Gluhov przezgrał nieznacznie na punkty z niedawnym zwycięzcą turnieju ProFC Grand Prix Global Alexeiem Kudinem (MMA 9-3). Utytułowany białoruski uderzacz nie potrafił jednak utrzymywać passy zwycięstw i w finale czteroosobowego turnieju w wadze ciężkiej nie sprostał anonimowemu Dagestańczykowi Magomedowi Abdurahimovowi (MMA 2-0). Pełne wyniki poniżej.
Walka wieczoru:
Open.: Tony Lopez pok. Shamila Abdurahimova przez poddanie (trójkąt), runda 3
Pozostałe:
Finał turnieju wagi ciężkiej
Open.: Magomed Abdurahimov pok. Alexeia Kudina przez niejednogłośną decyzję
Pojedynek o pas absolutnego mistrza WUFC do 18 r.ż:
68 kg.: Gadzhi Hanipaev pok. Pavlo Kulisha przez KO (prawy sierpowy), runda 1
93 kg.: Saparbek Safarov pok. Igora Sliusarchuka przez TKO (uderzenia w parterze), runda 1
77 kg.: Murad Abdulaev pok. Edika Abelyana przez TKO (uderzenia w parterze), runda 1
70 kg.: Ramazan Suleybanov pok. Akishina Babaeva przez TKO (wysokie kopnięcie), runda 2
Półfinały turnieju wagi ciężkiej
Open.: Alexei Kudin pok. Konstantina Gluhova przez jednogłośną decyzję
Open.: Magomed Abdurahimov pok. Yuriego Gorbenko przez jednogłośną decyzję
No to ciekawią niespodzianke zaserwowali nam: Lopez i Kudin.

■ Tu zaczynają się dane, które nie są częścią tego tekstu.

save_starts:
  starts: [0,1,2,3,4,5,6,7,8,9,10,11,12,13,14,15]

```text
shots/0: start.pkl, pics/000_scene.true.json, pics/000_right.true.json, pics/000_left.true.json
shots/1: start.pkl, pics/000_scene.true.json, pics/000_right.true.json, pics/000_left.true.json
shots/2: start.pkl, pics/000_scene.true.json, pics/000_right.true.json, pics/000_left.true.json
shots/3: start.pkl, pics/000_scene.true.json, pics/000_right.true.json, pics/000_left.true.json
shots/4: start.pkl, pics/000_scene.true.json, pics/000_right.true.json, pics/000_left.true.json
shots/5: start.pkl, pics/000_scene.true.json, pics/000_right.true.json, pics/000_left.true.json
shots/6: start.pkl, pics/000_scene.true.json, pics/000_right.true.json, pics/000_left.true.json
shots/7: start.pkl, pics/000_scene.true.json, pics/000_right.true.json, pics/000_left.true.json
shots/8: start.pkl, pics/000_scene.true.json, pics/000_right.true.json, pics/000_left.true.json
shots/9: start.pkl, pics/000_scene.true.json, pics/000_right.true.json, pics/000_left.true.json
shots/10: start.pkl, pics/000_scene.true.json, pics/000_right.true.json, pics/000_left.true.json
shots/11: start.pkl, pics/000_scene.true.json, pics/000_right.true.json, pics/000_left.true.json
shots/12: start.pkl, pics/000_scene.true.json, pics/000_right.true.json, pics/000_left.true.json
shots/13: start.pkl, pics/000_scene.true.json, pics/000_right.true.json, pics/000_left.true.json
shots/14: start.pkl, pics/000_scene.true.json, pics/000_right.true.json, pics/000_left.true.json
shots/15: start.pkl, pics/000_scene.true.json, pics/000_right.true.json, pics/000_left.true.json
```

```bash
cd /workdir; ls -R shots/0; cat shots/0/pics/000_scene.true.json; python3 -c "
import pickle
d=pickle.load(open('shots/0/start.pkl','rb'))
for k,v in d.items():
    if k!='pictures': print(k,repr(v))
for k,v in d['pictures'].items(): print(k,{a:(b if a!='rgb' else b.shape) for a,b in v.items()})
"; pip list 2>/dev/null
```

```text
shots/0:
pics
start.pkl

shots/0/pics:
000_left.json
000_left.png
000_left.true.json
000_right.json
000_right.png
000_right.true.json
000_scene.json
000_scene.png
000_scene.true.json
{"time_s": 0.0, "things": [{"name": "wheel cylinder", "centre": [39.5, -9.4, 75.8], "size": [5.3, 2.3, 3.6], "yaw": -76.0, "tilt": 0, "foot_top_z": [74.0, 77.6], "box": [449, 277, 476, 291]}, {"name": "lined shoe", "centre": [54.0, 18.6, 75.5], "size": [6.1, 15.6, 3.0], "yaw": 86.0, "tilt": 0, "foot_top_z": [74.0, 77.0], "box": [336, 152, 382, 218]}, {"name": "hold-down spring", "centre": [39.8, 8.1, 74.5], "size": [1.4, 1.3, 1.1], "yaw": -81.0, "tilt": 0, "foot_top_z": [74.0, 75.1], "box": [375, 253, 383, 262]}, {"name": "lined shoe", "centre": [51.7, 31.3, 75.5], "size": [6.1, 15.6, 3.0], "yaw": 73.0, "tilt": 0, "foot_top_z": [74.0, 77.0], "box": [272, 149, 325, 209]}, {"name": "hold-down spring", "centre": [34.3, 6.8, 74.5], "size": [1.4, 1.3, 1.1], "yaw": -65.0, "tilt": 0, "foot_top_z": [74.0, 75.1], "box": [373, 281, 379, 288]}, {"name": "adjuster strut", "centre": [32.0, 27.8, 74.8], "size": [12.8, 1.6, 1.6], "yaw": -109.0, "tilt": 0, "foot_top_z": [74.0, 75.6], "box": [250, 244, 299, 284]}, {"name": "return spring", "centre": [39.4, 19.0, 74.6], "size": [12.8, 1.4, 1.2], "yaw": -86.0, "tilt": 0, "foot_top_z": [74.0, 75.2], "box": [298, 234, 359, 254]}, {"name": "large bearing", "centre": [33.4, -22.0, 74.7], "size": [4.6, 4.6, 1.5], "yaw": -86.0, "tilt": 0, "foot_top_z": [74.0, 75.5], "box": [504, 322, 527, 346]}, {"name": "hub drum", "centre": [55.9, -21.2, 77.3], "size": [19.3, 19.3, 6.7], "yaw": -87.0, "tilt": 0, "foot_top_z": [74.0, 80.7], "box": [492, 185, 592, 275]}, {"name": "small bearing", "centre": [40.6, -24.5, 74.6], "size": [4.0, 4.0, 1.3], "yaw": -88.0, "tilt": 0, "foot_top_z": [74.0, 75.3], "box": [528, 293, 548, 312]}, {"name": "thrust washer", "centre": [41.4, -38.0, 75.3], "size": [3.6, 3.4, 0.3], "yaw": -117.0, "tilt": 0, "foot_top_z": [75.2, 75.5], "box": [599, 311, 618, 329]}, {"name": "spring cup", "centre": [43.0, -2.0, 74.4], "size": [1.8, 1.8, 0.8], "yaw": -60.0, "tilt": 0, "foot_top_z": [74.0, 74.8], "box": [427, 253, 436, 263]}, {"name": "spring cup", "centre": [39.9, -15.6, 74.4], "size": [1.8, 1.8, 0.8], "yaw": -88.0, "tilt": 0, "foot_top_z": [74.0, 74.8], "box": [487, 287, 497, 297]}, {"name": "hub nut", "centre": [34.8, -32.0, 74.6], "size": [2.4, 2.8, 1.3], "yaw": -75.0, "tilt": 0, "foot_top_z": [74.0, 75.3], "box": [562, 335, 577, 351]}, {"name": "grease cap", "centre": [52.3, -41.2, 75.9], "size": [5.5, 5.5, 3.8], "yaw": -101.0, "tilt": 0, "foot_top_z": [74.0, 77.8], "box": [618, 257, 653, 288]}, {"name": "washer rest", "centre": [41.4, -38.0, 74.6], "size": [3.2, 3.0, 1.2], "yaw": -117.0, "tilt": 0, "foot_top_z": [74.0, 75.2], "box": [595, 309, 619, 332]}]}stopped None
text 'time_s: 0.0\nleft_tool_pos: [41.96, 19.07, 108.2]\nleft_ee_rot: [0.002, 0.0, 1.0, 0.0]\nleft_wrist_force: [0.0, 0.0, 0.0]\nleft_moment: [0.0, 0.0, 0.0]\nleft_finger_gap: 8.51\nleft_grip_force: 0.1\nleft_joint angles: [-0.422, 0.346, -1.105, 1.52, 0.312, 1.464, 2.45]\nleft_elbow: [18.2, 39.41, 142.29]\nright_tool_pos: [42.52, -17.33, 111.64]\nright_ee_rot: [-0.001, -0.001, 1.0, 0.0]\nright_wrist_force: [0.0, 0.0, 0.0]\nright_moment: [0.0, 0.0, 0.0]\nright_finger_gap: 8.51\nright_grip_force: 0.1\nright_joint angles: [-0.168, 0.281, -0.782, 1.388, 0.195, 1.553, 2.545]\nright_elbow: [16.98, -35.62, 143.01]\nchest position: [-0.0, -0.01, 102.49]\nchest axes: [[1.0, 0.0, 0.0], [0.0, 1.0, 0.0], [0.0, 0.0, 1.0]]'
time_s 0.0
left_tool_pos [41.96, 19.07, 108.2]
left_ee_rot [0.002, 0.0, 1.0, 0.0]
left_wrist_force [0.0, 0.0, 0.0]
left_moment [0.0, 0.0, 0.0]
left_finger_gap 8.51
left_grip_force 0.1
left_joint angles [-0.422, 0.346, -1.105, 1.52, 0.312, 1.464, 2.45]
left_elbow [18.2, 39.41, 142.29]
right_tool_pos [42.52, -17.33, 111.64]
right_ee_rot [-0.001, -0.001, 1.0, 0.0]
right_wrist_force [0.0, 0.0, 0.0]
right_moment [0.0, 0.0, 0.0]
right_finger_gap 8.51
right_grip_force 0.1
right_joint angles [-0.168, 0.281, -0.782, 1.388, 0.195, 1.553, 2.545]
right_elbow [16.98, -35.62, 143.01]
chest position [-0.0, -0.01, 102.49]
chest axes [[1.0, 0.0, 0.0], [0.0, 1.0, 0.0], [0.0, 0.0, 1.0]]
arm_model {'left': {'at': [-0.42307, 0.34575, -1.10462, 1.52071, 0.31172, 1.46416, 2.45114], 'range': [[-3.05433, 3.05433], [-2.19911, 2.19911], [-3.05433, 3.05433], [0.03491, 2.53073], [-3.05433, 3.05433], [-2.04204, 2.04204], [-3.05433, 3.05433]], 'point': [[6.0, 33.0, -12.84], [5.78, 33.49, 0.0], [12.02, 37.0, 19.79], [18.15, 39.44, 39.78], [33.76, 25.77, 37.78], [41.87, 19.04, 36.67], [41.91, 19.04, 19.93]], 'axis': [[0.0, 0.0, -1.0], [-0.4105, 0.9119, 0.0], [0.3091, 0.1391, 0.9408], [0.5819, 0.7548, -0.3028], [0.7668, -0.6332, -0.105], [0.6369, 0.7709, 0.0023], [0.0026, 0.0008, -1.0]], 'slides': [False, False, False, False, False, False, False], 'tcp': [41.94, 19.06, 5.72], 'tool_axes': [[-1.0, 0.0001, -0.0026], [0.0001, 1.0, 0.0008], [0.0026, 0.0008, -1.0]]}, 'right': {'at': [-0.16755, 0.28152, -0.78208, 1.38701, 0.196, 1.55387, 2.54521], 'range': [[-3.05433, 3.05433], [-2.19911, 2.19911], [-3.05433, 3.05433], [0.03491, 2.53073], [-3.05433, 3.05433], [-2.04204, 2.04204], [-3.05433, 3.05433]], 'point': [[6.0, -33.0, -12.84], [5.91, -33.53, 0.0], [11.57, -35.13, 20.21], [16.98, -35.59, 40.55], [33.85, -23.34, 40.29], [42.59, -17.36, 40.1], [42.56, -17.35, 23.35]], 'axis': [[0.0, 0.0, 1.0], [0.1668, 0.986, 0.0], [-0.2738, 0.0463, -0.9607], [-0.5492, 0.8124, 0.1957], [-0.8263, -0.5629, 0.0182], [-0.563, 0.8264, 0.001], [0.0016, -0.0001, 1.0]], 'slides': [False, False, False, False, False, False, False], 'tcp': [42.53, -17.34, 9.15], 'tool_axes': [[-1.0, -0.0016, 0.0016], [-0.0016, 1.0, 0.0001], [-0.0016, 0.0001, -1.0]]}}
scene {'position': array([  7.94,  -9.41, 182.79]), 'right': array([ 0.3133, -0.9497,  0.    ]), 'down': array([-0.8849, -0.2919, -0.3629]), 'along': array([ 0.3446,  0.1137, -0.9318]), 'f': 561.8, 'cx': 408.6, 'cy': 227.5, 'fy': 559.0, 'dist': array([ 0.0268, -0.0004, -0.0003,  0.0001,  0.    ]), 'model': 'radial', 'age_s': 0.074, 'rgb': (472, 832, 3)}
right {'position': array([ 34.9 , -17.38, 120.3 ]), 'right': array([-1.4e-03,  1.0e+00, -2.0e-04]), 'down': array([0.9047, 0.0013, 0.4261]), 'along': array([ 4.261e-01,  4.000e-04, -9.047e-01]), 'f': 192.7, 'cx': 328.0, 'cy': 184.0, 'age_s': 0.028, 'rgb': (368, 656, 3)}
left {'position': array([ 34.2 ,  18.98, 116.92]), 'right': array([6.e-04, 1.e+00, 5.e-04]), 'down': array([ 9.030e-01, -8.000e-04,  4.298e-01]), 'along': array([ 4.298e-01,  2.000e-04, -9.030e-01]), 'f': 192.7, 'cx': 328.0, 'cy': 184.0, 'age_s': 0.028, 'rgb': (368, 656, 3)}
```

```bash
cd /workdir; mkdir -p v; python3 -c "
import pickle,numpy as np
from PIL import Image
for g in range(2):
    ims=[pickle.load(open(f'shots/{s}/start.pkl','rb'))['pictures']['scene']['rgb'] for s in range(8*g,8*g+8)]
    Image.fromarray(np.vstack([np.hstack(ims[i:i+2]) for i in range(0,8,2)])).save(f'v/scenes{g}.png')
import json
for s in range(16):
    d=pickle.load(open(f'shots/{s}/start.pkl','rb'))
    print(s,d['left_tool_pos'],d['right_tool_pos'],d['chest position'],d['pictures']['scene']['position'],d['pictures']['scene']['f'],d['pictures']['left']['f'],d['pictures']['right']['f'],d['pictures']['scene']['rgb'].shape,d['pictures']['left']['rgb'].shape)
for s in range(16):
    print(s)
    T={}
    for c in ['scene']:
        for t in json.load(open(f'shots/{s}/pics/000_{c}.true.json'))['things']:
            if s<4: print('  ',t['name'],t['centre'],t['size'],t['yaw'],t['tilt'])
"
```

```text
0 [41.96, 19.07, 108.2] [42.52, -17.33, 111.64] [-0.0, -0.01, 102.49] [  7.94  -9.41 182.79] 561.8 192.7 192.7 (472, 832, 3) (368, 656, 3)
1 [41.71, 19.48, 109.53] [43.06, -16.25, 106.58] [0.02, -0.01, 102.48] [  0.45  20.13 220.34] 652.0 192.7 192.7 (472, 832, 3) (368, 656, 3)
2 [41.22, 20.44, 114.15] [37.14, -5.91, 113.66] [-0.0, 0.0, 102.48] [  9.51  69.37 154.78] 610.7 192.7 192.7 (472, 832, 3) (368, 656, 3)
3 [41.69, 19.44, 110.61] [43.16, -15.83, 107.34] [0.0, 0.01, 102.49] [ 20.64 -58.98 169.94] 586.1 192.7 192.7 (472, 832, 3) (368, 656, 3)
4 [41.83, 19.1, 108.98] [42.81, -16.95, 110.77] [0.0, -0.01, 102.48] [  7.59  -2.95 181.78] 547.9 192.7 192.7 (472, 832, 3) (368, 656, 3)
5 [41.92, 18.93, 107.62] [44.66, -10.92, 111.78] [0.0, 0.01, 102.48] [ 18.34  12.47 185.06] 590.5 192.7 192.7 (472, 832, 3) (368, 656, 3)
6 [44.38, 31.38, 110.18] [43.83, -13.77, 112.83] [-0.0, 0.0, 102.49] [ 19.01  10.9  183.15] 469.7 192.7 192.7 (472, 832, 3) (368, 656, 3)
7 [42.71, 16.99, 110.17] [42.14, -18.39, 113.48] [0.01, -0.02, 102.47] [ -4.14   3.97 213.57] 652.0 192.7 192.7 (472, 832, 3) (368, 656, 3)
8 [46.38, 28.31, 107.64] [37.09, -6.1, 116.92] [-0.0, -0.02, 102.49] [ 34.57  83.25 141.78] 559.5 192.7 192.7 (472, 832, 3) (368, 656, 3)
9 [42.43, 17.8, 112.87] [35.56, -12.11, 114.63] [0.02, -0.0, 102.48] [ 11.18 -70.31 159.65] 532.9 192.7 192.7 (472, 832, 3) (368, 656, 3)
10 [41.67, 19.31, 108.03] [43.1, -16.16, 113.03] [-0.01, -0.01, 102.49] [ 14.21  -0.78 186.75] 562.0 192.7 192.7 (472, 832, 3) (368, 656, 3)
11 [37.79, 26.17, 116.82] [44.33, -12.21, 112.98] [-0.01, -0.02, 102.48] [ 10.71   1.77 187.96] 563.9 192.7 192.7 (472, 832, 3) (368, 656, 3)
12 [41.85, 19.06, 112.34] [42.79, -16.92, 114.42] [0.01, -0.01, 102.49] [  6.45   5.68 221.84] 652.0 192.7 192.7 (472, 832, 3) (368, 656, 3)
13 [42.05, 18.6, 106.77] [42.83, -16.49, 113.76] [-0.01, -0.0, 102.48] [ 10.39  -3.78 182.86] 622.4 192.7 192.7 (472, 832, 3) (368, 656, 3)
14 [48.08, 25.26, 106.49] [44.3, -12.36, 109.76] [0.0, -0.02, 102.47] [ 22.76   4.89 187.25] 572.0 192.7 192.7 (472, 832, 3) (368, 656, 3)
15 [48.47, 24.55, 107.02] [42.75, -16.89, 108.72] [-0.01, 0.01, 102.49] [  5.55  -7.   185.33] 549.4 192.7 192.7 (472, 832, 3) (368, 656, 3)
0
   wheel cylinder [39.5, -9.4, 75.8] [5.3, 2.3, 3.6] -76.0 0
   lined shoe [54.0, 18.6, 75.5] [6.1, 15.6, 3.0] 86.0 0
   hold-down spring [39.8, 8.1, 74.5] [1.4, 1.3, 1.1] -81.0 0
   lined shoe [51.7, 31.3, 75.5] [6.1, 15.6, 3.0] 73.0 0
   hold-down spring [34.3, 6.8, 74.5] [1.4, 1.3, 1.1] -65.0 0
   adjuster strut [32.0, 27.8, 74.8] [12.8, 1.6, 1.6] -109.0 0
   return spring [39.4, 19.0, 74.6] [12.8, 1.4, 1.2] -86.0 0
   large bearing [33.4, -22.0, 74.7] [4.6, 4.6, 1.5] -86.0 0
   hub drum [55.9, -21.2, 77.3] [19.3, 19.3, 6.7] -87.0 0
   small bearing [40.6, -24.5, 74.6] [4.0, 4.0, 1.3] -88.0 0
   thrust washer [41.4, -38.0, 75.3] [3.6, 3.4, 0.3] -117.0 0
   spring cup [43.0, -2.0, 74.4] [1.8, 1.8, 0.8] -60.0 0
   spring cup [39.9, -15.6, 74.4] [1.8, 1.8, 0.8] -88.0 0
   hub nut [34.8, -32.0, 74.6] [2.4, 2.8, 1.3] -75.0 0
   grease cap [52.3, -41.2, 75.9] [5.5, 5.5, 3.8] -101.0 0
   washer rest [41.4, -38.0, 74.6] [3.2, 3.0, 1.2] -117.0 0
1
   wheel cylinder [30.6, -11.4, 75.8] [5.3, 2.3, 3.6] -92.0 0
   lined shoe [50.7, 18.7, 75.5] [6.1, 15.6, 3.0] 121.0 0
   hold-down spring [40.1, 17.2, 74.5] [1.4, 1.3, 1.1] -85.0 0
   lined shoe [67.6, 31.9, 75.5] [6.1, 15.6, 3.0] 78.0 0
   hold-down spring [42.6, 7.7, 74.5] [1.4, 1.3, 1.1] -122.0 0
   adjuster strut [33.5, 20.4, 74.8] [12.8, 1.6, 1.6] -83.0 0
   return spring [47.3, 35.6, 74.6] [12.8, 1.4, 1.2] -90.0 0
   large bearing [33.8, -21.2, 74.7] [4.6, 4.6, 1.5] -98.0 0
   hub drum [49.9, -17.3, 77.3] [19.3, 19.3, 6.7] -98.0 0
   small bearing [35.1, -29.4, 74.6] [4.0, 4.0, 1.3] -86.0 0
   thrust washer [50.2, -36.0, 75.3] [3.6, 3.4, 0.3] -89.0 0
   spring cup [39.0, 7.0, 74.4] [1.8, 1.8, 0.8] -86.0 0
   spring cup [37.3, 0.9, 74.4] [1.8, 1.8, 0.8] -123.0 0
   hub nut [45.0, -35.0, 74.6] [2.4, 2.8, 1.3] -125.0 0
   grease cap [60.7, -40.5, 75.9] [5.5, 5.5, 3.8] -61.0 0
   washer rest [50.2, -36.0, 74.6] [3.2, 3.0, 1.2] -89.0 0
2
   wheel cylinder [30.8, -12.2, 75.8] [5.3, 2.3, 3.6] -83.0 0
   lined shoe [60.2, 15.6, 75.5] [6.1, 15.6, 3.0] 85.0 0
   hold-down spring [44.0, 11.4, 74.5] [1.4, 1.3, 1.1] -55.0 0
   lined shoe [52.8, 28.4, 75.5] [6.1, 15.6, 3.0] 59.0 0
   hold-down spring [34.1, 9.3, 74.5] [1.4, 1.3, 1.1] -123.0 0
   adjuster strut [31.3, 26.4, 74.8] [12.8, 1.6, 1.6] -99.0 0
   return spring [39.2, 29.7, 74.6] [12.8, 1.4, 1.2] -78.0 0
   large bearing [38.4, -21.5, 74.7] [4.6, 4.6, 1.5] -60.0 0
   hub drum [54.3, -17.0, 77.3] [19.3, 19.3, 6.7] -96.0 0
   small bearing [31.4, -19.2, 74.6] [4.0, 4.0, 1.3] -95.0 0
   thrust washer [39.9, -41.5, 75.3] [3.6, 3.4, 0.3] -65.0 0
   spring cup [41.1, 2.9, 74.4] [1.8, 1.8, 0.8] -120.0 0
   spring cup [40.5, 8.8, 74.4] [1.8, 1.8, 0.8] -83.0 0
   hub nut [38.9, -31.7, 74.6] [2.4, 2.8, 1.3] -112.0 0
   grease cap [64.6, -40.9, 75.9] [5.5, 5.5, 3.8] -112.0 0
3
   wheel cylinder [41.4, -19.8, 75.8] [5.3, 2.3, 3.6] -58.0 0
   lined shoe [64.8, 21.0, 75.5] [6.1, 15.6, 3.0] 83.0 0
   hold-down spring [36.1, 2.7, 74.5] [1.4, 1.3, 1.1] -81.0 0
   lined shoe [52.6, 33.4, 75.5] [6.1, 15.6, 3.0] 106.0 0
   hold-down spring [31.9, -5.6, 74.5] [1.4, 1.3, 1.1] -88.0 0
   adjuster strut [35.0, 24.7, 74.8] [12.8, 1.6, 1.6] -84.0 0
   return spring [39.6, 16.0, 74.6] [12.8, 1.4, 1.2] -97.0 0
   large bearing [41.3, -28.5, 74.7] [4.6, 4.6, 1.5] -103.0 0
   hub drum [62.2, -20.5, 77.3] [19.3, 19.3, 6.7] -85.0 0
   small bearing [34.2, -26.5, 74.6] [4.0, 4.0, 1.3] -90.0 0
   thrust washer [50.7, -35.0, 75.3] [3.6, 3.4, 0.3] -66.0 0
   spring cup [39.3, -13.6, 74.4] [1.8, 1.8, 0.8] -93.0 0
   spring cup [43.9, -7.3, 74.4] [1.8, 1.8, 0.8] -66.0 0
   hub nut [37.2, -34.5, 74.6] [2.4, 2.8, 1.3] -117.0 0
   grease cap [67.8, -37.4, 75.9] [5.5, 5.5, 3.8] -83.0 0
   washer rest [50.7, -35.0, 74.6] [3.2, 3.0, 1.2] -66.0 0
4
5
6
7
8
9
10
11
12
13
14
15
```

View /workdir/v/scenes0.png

Czyżby gwiazda Kostii przygasała?
Obstawiałem Shamula, ale dawałem Lopezowi szansę. Chętnie poczekam na video z walk
Uuu… druga z rzędu, czyżby Kostia przeżywał jakiś regres formy?
Może to jest czas aby Kita mu się zrewanżował…
a Graboski mogl sie ladnie na Gluhovie wybic biorac walke z nim przed jego porazkami :<
To był jego dziewiąty pojedynek w tym roku. Raczej trudno być w naprawdę dobrej formie tyle walcząc.
EDIT:
Grabowski był (i jest) wyżej notowany od Gluhova. Tak więc, to raczej Łotysz mógł się wybić na tej walce.
Ciekawe czy w 2012 Gluhov utrzyma podobne tempo, czy zwolni trochę biorąc mniej walk
Kudin to nie byle ogórek, na prawdę bardzo dobry kickbokser. A zwycięzca turnieju Magomed Abdurahimov to chyba młodszy brat Shamila.
W 2010 jakoś na 9 walk wszystkie wygrał, co wiecej rok zwieńczył wygraną w turnieju UCFC o 20.000 euro. Także coś jest na rzeczy… 😉
A co do Kudina to trzeba zwrócić uwagę na tego zawodnika, kto wie kogo jeszcze pokona…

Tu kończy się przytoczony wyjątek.